INTRODUCCIÓN Al tender en el siglo XVI una mirada filosófico por todos los continentes europeos, por todo el antiguo mundo, el alma del hombre sensible se reconcentra melancólicamente, y su corazón late agitado. No era sólo en España donde se sintiera con horror, entre el crujido de las armas sarracenas, el duro yugo del feudalismo, y después la tiranía de los reyes; no sólo las comarcas españolas se estremecieran al contemplar las espantosas escenas con que el negro fanatismo ensangrentara la pura y dulce religión de Jesús; el antiguo mundo envuelto en densas tinieblas de ignorancia, presentaba por do quiera el más desconsolador espectáculo; y graduar la conducta de los hombres públicos de aquella triste época, por la moralidad y filosofía de nuestro siglo, sería incurrir en gravísimos errores. El héroe más eminente del siglo XVI, sería el que más en heroico grado poseyera el fanatismo religioso de su época, junto con el feroz arrojo personal en los combates.

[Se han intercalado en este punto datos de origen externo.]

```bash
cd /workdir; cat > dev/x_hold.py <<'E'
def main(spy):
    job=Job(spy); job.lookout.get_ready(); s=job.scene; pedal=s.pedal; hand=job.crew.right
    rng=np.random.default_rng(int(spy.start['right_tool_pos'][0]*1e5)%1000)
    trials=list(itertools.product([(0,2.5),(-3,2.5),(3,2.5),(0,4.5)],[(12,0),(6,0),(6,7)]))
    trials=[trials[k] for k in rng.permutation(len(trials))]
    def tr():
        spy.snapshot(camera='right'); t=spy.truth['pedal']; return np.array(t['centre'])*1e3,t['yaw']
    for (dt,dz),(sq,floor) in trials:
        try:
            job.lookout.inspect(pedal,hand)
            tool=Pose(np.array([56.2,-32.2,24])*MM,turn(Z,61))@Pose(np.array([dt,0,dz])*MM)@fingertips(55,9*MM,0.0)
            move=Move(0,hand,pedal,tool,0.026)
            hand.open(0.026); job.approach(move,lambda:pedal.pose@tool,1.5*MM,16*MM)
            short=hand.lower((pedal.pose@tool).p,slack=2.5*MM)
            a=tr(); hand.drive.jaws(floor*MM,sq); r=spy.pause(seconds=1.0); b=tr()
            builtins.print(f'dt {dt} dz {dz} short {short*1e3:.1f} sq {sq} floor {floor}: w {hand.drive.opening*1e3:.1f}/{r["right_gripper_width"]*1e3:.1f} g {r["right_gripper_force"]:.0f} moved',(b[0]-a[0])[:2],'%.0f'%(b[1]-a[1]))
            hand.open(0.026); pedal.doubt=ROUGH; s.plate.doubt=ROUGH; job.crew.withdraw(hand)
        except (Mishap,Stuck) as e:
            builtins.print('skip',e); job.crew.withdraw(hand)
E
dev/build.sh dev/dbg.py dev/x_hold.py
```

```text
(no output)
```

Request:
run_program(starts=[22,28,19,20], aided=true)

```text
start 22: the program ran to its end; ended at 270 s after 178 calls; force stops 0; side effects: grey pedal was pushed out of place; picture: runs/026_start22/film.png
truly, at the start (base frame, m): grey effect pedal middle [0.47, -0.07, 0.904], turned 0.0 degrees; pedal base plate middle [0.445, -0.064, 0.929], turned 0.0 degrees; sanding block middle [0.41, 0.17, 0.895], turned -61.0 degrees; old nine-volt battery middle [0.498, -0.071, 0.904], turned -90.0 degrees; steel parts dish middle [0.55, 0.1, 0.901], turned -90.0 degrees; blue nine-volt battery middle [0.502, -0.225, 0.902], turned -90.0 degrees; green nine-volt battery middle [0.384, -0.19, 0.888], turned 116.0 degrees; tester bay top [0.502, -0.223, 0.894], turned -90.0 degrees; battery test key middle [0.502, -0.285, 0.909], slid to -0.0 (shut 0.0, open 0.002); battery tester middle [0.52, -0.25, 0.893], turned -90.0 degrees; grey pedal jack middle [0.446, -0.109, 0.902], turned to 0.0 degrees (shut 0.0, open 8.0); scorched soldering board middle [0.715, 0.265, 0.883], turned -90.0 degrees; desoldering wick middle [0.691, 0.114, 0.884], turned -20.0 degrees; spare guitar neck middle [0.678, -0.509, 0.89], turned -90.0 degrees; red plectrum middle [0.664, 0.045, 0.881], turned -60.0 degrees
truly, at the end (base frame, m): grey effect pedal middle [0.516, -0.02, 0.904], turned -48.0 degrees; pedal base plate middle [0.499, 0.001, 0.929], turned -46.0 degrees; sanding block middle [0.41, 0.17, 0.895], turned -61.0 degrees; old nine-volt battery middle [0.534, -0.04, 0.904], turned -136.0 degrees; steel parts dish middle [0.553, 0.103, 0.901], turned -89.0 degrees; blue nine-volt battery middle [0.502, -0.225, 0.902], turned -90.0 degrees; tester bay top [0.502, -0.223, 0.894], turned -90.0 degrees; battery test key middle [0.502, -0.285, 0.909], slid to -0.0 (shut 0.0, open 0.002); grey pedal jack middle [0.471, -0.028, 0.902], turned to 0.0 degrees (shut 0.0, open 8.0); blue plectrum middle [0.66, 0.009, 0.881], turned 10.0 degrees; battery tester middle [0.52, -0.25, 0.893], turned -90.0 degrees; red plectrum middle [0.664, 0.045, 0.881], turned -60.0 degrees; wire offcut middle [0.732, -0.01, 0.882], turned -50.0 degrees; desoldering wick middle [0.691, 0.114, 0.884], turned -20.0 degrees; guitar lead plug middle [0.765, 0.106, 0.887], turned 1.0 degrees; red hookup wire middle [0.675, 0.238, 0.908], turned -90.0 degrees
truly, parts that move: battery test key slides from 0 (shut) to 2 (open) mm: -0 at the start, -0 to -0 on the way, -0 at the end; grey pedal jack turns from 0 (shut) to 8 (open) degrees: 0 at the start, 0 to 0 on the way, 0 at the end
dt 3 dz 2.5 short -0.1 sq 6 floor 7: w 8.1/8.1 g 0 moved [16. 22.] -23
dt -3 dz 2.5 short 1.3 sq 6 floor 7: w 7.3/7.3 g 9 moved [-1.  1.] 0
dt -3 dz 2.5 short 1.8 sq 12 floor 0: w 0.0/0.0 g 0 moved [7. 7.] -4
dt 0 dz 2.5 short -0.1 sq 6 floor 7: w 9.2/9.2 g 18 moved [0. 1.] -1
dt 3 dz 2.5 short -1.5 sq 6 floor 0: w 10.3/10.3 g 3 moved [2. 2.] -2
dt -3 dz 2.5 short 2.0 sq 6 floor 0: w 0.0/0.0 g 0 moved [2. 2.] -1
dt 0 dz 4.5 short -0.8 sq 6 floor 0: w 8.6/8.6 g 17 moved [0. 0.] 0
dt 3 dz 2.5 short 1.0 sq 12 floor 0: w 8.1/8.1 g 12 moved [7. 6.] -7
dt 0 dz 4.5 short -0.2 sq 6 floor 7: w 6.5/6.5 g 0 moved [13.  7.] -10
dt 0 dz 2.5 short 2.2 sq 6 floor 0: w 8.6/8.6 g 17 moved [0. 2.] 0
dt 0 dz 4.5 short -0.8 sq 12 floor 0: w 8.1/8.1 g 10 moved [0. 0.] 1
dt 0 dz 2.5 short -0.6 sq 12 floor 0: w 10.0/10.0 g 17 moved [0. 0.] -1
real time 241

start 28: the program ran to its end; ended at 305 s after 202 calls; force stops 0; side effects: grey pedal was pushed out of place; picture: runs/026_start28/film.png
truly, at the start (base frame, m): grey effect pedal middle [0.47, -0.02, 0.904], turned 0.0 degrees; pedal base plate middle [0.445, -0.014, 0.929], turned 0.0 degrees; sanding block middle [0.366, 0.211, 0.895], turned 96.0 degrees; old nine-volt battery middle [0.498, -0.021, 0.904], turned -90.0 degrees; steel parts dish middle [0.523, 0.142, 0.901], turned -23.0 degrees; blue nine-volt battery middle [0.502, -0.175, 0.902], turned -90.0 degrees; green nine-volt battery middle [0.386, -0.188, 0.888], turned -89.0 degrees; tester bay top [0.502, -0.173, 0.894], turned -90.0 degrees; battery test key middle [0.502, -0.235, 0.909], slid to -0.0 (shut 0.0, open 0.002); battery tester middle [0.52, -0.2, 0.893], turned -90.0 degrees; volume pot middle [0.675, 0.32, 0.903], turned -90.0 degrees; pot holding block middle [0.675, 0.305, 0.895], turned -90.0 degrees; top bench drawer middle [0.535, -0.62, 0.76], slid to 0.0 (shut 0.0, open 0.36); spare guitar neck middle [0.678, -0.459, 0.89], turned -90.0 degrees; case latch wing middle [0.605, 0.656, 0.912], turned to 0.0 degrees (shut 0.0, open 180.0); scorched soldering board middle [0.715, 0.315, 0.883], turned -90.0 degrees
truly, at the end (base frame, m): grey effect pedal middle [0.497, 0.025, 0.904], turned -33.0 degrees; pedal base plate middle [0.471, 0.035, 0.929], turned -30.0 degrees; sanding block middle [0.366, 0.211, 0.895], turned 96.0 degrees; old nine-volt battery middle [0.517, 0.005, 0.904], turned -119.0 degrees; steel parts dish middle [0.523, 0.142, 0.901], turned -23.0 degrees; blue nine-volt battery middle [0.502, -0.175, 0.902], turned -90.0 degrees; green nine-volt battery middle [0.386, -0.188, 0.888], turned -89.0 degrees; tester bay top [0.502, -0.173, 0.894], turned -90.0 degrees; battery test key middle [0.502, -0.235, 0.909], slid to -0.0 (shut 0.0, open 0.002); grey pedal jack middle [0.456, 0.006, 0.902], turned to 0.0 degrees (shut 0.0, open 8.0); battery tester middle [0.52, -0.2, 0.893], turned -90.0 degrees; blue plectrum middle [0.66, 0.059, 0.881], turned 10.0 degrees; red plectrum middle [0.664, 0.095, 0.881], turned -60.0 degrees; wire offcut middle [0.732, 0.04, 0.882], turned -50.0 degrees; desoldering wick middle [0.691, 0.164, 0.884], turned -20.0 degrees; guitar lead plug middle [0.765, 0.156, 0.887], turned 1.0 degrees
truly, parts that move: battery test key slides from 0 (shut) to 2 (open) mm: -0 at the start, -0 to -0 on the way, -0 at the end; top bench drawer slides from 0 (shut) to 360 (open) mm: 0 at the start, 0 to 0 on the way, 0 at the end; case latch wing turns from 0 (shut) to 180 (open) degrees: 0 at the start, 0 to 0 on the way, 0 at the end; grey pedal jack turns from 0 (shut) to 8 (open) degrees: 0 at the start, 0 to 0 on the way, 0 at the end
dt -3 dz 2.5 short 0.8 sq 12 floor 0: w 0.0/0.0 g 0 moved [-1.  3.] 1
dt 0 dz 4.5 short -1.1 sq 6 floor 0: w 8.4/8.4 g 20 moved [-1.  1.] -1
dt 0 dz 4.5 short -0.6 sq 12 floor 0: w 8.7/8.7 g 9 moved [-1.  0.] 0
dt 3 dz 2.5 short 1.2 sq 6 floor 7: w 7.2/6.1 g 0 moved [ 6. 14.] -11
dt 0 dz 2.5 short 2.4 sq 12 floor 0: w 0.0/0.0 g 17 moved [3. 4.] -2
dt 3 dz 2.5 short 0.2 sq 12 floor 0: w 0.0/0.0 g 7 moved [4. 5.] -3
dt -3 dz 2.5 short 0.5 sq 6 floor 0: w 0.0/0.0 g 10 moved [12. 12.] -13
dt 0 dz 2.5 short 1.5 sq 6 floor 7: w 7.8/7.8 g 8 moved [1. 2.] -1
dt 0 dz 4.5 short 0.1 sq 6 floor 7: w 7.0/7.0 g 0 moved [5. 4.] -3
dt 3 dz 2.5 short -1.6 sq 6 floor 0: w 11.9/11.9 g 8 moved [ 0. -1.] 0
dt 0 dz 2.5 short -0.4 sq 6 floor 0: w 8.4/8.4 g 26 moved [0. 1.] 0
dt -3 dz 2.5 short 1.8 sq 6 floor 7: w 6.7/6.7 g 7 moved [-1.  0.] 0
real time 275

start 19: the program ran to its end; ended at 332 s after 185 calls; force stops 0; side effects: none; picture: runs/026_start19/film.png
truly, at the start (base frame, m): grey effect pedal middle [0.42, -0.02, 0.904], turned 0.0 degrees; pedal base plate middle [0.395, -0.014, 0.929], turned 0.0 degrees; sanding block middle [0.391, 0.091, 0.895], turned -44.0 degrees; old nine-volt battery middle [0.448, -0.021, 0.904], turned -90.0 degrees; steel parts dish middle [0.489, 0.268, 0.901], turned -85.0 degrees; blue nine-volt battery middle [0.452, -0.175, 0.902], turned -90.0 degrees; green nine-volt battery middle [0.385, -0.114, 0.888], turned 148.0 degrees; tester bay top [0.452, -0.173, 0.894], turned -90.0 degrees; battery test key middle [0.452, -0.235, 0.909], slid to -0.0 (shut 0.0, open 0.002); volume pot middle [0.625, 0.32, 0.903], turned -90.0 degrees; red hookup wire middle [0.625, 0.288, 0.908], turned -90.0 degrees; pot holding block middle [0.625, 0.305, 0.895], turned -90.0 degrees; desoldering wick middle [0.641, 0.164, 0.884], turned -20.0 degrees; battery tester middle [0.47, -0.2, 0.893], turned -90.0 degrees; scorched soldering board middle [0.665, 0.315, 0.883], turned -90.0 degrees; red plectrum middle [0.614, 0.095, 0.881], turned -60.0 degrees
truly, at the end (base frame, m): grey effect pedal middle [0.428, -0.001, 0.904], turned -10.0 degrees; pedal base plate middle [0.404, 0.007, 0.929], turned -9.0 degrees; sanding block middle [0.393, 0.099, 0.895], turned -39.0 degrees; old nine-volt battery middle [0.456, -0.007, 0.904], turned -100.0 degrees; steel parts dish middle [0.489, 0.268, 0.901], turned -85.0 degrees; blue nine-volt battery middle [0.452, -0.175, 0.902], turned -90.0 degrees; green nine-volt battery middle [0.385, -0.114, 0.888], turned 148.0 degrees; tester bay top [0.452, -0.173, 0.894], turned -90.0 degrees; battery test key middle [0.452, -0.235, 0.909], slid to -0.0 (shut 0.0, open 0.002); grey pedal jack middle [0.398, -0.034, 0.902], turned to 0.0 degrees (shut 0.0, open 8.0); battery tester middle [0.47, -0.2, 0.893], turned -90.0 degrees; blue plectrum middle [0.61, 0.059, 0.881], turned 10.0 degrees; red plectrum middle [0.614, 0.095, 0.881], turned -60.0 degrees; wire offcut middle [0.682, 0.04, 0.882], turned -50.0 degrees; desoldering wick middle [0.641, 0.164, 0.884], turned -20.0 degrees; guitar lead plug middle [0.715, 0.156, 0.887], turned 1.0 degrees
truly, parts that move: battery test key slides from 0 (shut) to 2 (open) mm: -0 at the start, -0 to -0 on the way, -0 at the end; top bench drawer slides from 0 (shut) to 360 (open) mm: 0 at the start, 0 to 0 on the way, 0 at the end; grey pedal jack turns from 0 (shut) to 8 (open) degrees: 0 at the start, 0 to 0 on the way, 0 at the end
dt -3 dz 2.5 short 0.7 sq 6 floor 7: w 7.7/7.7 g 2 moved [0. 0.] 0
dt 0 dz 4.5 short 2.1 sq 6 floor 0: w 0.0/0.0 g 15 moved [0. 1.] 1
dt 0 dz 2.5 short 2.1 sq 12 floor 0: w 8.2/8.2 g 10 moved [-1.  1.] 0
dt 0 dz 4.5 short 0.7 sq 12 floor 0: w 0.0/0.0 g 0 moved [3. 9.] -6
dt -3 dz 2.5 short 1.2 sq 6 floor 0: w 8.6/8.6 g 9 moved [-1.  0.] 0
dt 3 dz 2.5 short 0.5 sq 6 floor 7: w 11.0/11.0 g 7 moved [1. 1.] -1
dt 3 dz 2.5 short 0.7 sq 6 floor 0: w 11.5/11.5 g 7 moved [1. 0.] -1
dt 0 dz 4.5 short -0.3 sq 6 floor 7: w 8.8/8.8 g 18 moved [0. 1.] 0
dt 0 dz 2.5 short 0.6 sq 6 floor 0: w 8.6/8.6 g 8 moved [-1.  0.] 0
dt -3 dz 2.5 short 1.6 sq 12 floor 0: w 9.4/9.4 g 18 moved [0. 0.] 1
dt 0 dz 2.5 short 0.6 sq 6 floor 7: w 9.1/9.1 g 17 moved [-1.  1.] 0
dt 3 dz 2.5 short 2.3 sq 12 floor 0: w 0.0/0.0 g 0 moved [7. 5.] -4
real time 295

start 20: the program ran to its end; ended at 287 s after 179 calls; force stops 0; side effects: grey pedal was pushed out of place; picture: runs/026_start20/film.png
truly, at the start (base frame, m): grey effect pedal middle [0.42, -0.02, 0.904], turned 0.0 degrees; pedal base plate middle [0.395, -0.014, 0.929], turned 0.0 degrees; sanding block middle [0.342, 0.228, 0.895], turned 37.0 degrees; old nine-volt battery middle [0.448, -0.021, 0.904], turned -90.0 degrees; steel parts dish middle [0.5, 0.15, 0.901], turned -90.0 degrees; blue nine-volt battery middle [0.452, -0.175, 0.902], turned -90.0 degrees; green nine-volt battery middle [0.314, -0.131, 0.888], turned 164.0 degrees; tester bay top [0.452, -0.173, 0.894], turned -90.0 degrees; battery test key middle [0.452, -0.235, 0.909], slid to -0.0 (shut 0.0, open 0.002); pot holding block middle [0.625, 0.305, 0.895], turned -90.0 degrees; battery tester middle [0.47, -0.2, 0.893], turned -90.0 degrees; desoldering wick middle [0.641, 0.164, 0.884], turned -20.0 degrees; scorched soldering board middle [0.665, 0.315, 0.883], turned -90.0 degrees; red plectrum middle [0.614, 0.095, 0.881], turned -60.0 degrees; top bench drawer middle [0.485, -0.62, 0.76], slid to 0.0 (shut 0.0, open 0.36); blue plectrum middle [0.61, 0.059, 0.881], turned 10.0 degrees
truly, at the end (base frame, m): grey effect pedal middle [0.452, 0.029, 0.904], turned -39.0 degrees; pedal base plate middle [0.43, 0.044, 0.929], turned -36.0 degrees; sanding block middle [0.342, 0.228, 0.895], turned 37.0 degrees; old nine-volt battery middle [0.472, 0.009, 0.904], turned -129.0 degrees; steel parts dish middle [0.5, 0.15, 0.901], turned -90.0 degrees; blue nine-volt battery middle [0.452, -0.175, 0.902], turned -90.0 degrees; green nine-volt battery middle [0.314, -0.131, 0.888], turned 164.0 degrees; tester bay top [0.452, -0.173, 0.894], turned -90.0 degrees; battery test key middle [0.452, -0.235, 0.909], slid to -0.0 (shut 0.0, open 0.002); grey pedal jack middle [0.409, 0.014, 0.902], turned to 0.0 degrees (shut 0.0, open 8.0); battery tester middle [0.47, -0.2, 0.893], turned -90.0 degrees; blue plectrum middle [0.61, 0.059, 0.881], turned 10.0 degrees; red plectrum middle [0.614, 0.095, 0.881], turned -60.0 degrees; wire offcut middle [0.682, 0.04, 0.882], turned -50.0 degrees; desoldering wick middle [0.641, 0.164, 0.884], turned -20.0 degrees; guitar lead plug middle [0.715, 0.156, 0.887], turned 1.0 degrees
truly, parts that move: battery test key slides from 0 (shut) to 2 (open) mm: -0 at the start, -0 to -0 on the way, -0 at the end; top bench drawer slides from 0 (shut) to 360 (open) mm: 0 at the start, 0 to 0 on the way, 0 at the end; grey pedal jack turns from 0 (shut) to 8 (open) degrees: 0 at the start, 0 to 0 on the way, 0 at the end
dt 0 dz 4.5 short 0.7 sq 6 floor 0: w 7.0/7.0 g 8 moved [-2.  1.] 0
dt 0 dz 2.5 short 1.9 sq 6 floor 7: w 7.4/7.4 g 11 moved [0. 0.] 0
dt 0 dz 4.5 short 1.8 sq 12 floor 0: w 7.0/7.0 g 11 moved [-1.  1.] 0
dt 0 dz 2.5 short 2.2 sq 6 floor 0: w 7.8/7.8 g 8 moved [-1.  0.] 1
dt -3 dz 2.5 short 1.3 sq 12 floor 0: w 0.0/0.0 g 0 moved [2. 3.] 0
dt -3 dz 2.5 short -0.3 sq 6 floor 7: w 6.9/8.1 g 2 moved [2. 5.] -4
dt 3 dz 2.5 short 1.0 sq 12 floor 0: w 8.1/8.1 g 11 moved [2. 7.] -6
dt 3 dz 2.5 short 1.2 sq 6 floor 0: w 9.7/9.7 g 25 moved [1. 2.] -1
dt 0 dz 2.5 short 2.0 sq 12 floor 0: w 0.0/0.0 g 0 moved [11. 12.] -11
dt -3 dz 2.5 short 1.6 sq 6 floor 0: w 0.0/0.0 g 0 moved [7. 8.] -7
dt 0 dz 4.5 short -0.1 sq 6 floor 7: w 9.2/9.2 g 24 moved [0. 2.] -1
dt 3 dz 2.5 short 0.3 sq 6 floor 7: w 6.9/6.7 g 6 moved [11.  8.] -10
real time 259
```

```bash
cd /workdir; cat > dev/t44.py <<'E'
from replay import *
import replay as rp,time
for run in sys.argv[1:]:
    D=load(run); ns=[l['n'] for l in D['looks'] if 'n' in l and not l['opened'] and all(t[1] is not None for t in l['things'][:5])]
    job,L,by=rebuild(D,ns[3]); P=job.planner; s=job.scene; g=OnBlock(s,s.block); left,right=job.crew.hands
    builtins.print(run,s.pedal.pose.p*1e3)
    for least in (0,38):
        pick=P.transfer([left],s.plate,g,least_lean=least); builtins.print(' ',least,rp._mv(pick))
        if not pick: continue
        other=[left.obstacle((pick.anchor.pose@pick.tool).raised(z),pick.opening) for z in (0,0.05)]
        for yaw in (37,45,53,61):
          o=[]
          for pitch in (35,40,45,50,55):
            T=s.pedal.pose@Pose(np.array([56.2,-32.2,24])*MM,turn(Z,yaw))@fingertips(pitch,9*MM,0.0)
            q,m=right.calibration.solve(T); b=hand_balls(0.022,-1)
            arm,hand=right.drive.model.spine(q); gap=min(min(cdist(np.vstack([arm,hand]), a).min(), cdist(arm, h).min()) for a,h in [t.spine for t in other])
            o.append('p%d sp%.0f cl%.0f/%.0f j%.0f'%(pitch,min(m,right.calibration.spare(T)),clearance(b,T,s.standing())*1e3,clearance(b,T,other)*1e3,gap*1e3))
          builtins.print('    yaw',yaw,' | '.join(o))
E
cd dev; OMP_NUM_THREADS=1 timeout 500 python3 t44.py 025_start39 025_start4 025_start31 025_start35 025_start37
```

En tan negros momentos fue cuando la audacia de los europeos los condujo hasta los continentes del Nuevo Mundo. Aquellas remotas playas, llenas de candidez y de inocencia, formaban la antítesis más espantosa con el ennegrecido corazón de sus descubridores. Pero no; lejos de nosotros la idea de copiar las nefandas escenas que el sensible filósofo Raynal ha descrito en su historia, de los establecimientos europeos en las dos Indias; lejos de nosotros seguir las huellas de Robertson en su historia de América, lejos de querer al fin, con fantasía ardiente, recargar el horror de lamentables épocas. Si el deber, empero, de historiadores novelistas nos hiciese tocar los hechos, será con la ligereza posible, y sin recargar sus negras tintas.
Todas las naciones de Europa fijaron establecimientos de mas o menos importancia en el Nuevo Mundo, y todos los europeos ensangrentaron sus comarcas; pero solo los españoles dominaron en él vastos imperios e inmensos continentes, y las arenas de las nuevas playas, bastaran apenas a numerar los hechos de valor y las hazañas de los héroes castellanos. Familiarizados con la guerra, en ochocientos años de combates con los sarracenos; avezados a la persecución y exterminio de los idólatras de Mahoma, preciso fuera que desplegaran en las nuevas regiones, con los adoradores de otros ídolos, aquel mismo carácter de terror y de crudeza que les era ya propio y natural con el trascurso de tantos siglos. Los ilustres caballeros en que pudieran brillar las cortas virtudes de aquella época, avezados aun a las brillantes cruzadas, abandonaban los peligros de las ondas a codiciosos aventureros, que ansiaban más el oro y las riquezas, que los antiguos laureles de los campos de Palestina.
Los españoles, sí, con los instintos feroces de aquellos siglos ensangrentarían con horror los nuevos continentes; pero sus crímenes serían siempre crímenes del siglo XVI, crímenes comunes a todos los europeos que invadían el Nuevo Mundo, crímenes propios del fanatismo de aquellos tiempos de ignorancia y de error; crímenes al fin de aventureros, que como todos los aventureros de Europa, volaban a la muerte, o a saciar su ambición en los tesoros de la virginal América; pero si las primeras páginas de la historia del Nuevo Mundo pudieran sernos enojosas, a las españolas debieron al fin aquellas regiones el amor a la libertad, y la pureza del cristianismo que los han conducido a la civilización e independencia: y hoy podemos satisfechos decir a la Europa entera, nos llaman nuestros hermanos.